録音を終えると、お約束があるらしく、やすし師匠は楽屋から飛び出して行かれました。

私は、ホッとしました。
「ニセハガキがバレて叱られるかと思いきや、無事バレずに、しかも意図通りの結果になった」と、胸をなで下ろしました。

ハガキは勿論消印のあるのを使い、筆跡もいろんな人に書いてもらっていたので、これが成功だった・・・と、思ったのですが・・・。

よくよく見ると、4通のハガキの文体は、非常によく似ていて、人生相談に至る文章構成も、ほとんど同じだったことに気付きました。。

やすし師匠は、急がれていた様子だったので、そのことに気付かなかったのでしょうか・・・。

後日、私が思ったことですが・・・。
やすし師匠は、この時すでに私が作ったモノを、ニセハガキだとわかっていらしたような気がするのです。

「萩原・・・オマエの演出に、一つ乗ってやるか」
そうして、怒りの自己演出をしてくださっていたのではないか・・・と、思ってしまうのです。

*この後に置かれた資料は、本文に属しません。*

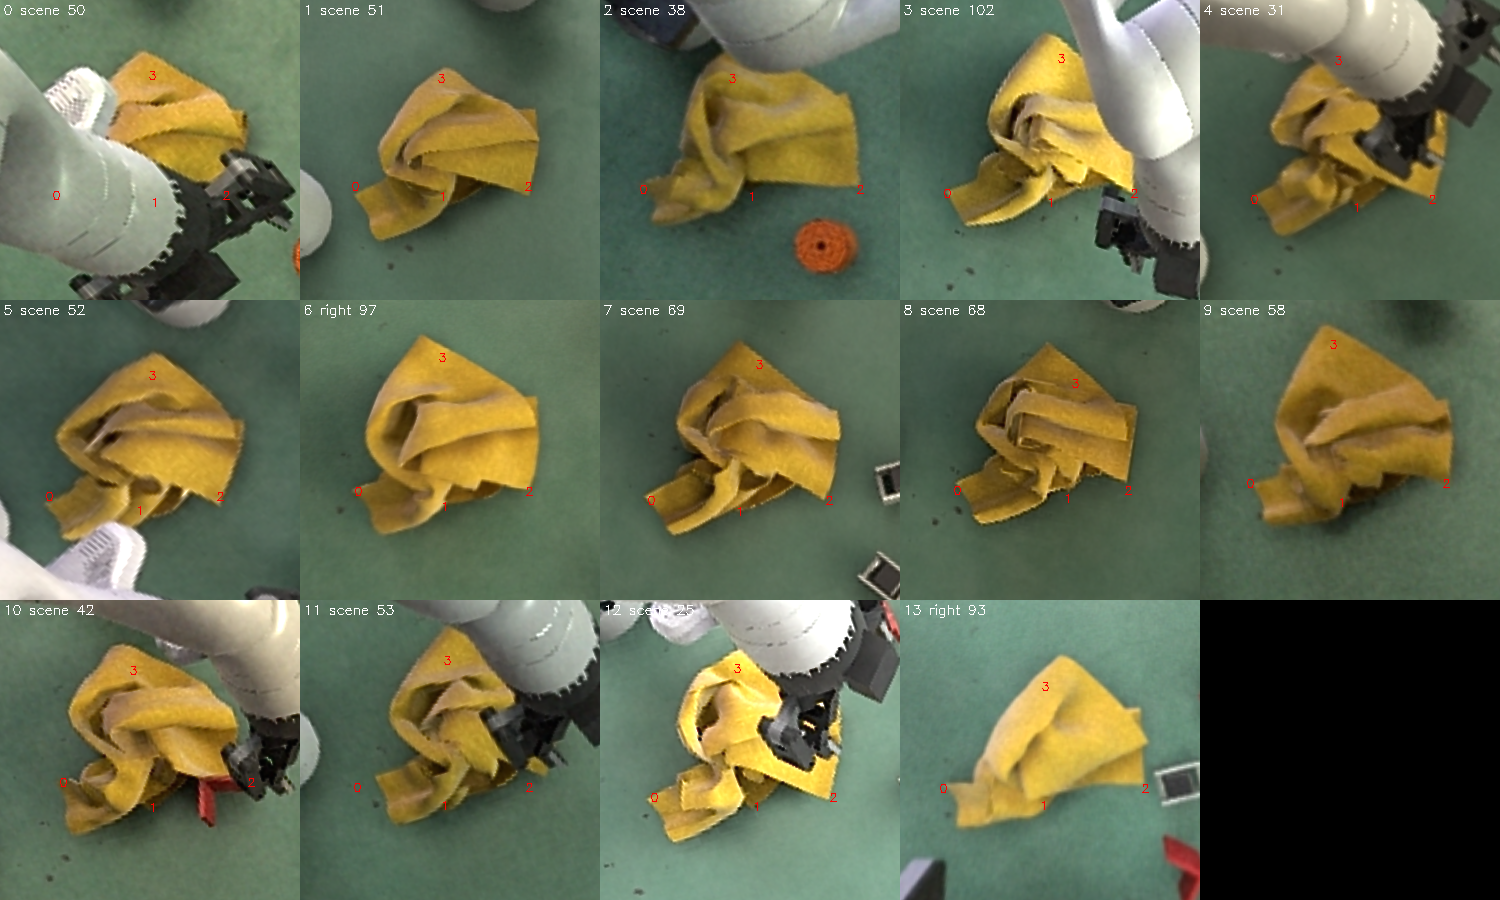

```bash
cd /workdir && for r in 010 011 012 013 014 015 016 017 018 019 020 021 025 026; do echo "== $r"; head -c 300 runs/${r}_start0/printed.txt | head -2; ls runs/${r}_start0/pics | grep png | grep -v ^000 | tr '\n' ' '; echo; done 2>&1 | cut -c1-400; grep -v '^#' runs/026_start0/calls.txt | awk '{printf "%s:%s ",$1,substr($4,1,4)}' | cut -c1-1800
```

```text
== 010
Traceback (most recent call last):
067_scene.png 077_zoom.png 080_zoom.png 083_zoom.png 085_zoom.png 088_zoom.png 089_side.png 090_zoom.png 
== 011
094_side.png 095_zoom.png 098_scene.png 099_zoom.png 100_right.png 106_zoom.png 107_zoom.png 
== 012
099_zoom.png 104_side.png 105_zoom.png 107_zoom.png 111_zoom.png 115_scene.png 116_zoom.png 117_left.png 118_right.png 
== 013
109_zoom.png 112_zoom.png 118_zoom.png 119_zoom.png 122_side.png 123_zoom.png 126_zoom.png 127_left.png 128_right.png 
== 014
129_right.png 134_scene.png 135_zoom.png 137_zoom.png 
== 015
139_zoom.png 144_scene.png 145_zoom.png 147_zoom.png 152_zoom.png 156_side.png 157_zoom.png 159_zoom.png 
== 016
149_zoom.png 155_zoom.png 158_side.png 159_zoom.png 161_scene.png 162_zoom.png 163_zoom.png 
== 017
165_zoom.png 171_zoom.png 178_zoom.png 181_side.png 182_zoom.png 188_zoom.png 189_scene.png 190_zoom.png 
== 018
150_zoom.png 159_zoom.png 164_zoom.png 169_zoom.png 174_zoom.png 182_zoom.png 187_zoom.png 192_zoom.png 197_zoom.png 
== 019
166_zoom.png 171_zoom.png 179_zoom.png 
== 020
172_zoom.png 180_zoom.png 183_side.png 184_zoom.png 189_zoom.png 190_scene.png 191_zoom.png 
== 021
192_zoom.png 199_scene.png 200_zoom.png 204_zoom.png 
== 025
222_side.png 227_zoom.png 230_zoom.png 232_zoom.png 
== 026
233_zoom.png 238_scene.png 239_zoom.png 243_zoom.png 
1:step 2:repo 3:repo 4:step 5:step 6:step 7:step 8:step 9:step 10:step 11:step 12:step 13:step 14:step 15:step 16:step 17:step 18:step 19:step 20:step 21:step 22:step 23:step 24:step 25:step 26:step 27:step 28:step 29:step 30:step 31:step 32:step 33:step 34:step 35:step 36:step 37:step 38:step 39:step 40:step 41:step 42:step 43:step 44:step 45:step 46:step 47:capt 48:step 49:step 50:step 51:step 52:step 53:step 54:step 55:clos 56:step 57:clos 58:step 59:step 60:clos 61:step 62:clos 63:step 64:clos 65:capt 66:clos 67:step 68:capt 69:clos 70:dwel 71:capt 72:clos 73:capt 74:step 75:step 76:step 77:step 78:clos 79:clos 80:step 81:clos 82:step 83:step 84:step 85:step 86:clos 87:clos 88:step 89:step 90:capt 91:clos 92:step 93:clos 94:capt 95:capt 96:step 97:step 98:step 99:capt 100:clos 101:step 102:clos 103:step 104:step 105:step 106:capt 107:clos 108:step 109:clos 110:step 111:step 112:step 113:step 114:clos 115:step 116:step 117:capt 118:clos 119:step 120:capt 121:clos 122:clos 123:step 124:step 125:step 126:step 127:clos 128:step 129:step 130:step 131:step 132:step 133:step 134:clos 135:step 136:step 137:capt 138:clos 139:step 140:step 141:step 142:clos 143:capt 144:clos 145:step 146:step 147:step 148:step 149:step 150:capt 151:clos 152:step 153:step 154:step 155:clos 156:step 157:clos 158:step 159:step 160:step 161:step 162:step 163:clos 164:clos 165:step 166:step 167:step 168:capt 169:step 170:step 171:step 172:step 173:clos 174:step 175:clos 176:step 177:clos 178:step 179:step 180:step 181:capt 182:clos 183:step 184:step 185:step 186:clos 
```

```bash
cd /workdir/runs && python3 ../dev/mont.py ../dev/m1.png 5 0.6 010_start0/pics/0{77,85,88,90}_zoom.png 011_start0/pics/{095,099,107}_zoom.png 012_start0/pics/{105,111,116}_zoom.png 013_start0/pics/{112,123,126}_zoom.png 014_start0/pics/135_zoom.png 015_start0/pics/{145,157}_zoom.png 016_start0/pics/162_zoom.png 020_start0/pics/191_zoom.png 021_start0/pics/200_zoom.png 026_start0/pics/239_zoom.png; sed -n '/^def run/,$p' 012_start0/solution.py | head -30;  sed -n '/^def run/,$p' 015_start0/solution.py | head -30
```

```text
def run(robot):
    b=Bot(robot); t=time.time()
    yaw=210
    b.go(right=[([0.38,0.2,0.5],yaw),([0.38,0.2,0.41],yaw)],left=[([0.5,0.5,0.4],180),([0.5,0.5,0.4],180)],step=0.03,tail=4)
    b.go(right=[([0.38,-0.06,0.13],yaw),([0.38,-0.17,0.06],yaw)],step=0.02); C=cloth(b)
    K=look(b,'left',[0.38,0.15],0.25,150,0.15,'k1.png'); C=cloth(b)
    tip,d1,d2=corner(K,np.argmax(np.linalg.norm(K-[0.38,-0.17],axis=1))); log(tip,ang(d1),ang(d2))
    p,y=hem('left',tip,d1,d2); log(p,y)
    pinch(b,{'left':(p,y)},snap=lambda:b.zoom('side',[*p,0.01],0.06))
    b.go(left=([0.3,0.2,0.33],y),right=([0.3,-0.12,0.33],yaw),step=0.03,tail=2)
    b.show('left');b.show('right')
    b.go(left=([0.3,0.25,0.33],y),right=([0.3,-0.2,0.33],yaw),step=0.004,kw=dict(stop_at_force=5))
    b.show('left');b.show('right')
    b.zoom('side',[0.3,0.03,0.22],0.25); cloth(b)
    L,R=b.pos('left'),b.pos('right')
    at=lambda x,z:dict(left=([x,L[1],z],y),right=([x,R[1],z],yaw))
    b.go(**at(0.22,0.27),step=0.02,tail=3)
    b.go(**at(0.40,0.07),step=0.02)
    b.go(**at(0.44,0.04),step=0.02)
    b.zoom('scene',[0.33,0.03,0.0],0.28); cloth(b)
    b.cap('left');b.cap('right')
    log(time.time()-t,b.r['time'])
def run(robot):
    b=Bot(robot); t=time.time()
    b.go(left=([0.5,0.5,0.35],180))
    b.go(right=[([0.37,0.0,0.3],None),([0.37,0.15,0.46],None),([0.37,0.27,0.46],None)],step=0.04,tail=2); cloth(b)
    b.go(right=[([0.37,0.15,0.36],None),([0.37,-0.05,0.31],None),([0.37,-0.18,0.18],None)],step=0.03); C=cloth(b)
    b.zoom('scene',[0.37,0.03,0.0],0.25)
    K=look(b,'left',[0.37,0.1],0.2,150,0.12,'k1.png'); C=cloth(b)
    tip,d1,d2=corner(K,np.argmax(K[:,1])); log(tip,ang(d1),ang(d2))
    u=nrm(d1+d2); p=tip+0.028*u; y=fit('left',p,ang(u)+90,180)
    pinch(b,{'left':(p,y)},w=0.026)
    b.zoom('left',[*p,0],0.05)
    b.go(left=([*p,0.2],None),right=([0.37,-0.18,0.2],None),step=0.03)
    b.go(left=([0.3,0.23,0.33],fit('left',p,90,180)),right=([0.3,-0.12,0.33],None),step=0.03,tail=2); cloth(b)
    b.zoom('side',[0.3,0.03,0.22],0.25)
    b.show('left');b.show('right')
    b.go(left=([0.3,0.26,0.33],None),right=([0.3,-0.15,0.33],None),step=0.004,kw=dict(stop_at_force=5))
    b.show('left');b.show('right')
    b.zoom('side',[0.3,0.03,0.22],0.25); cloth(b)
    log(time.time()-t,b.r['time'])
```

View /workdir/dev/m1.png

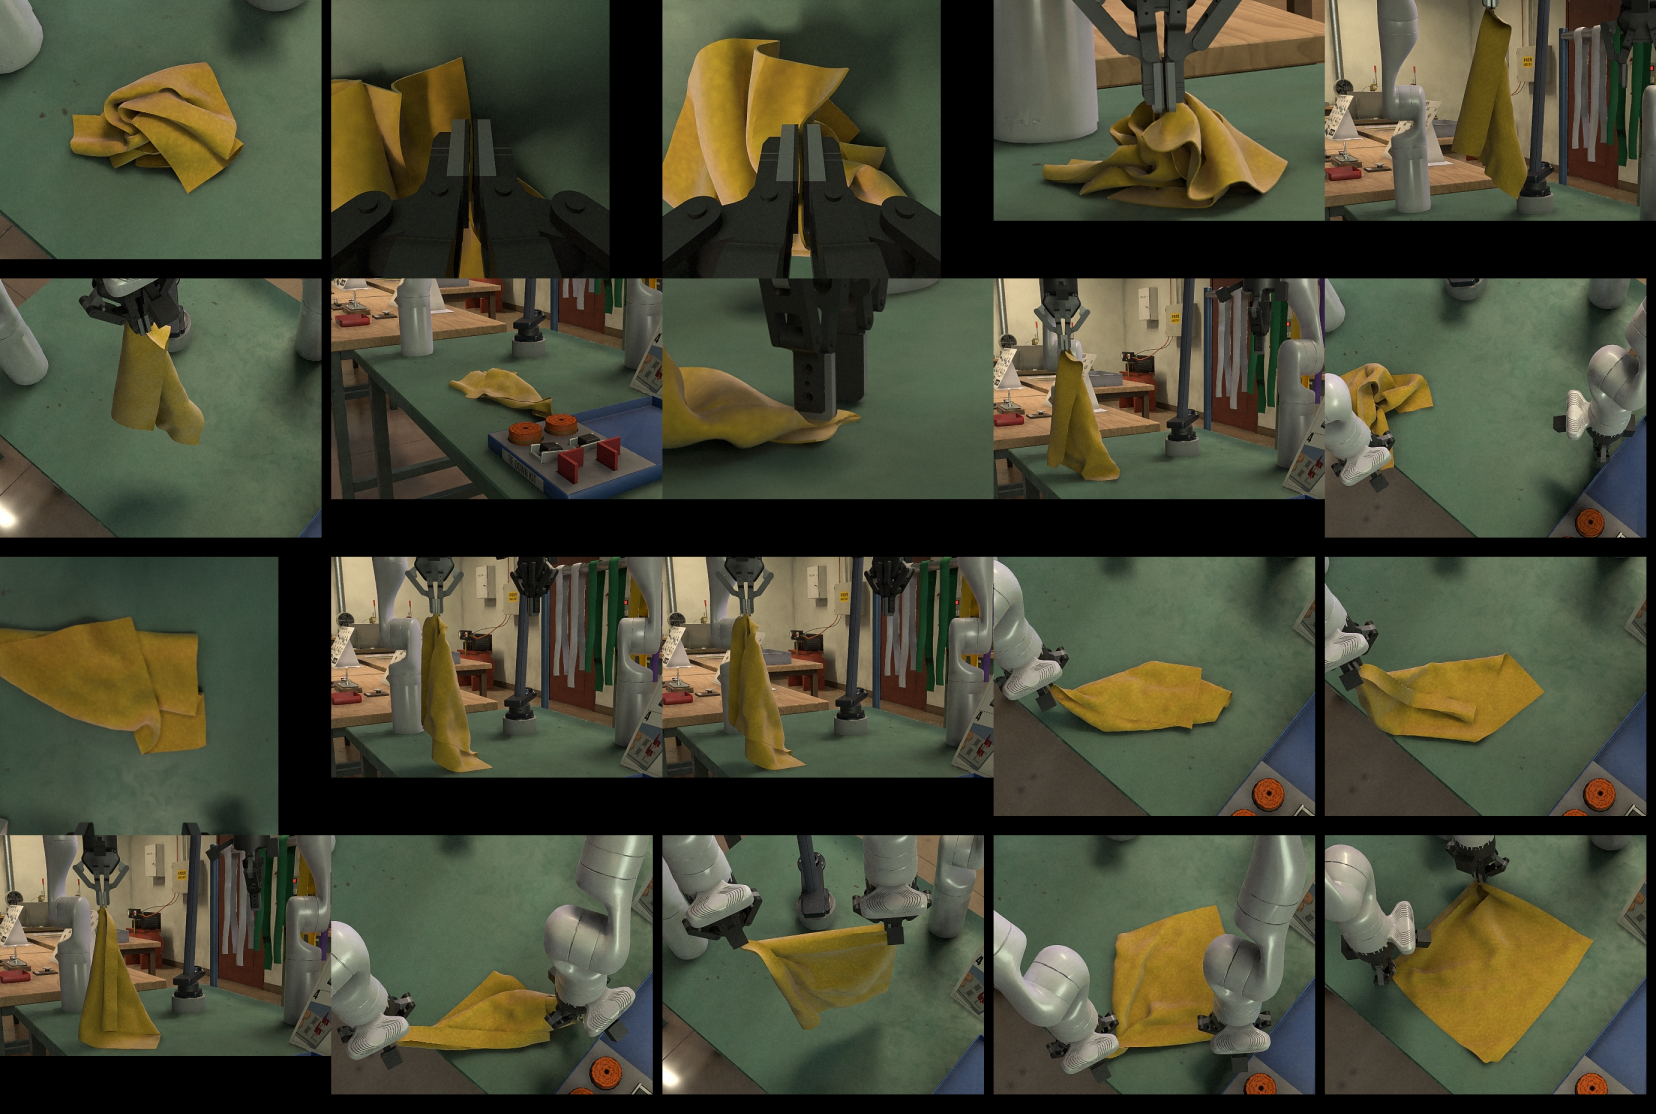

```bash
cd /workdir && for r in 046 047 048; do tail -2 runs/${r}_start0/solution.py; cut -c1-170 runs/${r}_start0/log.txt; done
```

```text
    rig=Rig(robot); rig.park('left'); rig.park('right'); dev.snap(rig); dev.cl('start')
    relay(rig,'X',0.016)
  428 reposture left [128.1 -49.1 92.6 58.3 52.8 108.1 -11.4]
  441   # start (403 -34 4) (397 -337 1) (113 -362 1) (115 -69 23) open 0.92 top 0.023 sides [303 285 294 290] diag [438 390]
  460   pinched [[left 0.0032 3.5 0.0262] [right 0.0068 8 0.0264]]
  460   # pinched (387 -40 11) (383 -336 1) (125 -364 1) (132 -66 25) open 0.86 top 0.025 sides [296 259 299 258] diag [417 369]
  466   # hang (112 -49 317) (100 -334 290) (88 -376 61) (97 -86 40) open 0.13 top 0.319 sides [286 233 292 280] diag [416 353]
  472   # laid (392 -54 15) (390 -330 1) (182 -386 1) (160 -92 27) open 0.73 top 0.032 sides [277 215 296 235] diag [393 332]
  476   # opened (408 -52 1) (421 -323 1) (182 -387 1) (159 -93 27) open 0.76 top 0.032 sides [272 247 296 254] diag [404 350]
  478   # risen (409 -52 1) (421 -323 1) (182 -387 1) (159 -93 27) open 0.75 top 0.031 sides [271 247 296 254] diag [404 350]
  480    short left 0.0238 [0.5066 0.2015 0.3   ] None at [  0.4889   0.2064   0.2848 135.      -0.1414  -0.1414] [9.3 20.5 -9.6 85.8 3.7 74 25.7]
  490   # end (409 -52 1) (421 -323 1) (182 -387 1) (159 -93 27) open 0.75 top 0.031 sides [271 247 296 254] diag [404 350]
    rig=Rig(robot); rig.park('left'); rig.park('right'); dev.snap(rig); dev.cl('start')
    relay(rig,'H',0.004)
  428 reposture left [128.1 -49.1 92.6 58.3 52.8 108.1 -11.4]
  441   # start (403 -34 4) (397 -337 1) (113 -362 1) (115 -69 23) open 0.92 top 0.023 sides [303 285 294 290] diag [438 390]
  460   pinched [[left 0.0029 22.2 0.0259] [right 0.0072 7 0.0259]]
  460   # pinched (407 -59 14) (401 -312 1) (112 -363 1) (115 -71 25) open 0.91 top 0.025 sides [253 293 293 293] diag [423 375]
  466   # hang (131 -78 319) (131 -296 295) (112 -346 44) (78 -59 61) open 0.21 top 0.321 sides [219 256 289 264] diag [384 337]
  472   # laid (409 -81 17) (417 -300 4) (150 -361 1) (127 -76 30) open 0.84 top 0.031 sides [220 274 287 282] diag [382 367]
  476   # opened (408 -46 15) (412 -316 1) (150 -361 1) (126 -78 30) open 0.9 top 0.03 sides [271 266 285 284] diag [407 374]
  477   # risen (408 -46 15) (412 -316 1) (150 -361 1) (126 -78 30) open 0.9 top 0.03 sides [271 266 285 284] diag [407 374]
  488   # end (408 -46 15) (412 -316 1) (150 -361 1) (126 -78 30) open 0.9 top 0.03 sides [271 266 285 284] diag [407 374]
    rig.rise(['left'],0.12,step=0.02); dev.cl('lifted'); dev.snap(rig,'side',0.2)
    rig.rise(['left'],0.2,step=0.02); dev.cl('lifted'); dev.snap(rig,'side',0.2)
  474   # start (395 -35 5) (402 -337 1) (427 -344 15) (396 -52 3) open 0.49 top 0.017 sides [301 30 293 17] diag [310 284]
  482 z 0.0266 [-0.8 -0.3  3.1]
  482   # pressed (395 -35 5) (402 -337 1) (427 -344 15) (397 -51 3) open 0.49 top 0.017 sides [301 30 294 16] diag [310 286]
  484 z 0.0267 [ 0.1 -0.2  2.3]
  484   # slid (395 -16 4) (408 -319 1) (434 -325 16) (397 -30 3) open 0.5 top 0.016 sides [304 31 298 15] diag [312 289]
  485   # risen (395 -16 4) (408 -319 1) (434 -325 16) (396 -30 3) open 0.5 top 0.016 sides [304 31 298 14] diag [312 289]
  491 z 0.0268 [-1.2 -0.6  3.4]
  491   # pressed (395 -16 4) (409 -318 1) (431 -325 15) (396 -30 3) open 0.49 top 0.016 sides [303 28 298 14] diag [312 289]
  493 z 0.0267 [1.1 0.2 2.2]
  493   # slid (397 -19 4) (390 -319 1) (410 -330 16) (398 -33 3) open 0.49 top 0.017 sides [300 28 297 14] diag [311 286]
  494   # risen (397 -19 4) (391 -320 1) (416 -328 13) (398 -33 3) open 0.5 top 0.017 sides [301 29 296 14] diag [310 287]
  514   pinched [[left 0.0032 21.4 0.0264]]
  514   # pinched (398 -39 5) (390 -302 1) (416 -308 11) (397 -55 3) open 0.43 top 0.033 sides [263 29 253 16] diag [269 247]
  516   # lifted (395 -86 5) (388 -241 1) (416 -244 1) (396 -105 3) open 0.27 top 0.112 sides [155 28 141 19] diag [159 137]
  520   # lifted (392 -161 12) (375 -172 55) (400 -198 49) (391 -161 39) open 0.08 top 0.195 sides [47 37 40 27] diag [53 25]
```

「やすし師匠」は、本質の部分を決して他人に見せない方でした。

結局、そのラジオのコ-ナ-は、半年ほどで無事終えることになりました。
しかし、今度はもっと大変なことになったのです。

私が「やすしきよし」さんの漫才台本を書き、その上、お二人主演のコメディも書かなくてはならないという仕事が舞い込んで来たのです。

思えば姫路の中学生だった私が、やすし師匠と出会い、そして今作家活動を始めている。
漫才の「いろは」を教えてくださった方の台本を書かねばならなくなってしまったのです。